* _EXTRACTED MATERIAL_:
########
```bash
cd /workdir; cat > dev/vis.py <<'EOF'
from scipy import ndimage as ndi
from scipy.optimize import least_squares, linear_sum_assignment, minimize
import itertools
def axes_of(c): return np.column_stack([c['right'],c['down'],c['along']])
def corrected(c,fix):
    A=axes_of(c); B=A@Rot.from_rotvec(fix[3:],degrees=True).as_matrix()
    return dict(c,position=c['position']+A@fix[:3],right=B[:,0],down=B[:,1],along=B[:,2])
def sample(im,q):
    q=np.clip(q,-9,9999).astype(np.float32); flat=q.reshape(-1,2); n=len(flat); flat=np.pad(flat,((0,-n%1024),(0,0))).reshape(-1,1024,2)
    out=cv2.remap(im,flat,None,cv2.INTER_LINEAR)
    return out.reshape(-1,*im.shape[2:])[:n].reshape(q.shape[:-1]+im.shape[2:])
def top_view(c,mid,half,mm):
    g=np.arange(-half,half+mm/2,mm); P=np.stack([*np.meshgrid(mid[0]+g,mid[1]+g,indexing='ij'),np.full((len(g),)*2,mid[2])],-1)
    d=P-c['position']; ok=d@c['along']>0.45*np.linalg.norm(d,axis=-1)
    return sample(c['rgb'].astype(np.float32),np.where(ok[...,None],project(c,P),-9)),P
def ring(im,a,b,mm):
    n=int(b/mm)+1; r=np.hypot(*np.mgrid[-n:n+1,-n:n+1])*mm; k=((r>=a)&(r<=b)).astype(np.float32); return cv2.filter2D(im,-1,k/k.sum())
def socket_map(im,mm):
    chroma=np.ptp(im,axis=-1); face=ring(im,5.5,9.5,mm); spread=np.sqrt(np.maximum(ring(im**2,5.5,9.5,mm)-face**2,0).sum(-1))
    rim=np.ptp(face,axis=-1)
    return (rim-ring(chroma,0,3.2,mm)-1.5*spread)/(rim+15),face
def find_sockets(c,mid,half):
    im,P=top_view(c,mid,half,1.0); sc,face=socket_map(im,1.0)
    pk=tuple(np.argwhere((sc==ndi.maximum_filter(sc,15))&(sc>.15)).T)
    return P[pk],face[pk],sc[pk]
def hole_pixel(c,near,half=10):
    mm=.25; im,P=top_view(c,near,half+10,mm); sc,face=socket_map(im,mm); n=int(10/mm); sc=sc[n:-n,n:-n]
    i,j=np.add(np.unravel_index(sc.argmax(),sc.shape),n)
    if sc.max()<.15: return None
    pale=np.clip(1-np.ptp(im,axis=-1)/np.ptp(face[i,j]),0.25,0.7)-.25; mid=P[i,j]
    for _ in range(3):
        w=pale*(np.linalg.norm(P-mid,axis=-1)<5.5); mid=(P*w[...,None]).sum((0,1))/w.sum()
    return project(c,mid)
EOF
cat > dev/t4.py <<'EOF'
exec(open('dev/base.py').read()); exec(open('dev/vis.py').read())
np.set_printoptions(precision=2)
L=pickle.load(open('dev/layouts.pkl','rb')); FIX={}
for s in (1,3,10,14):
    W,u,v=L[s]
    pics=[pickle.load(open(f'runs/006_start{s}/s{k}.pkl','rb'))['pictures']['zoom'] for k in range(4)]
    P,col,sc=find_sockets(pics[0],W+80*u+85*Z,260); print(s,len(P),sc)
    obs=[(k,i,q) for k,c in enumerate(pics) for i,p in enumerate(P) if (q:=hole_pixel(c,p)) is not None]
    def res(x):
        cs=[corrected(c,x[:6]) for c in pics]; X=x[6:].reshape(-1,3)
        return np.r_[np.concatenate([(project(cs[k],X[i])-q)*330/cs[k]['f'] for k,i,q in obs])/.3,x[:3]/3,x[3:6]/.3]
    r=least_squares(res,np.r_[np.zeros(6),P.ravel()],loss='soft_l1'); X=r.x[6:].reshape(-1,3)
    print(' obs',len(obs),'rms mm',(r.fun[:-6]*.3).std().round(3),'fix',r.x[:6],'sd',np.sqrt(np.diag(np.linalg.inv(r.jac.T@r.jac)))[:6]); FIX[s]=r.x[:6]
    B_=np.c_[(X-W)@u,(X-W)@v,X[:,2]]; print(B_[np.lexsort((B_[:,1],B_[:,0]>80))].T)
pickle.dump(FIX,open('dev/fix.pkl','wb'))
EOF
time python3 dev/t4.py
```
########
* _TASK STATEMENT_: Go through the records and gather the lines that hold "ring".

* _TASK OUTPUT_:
def ring(im,a,b,mm):
    chroma=np.ptp(im,axis=-1); face=ring(im,5.5,9.5,mm); spread=np.sqrt(np.maximum(ring(im**2,5.5,9.5,mm)-face**2,0).sum(-1))
    return (rim-ring(chroma,0,3.2,mm)-1.5*spread)/(rim+15),face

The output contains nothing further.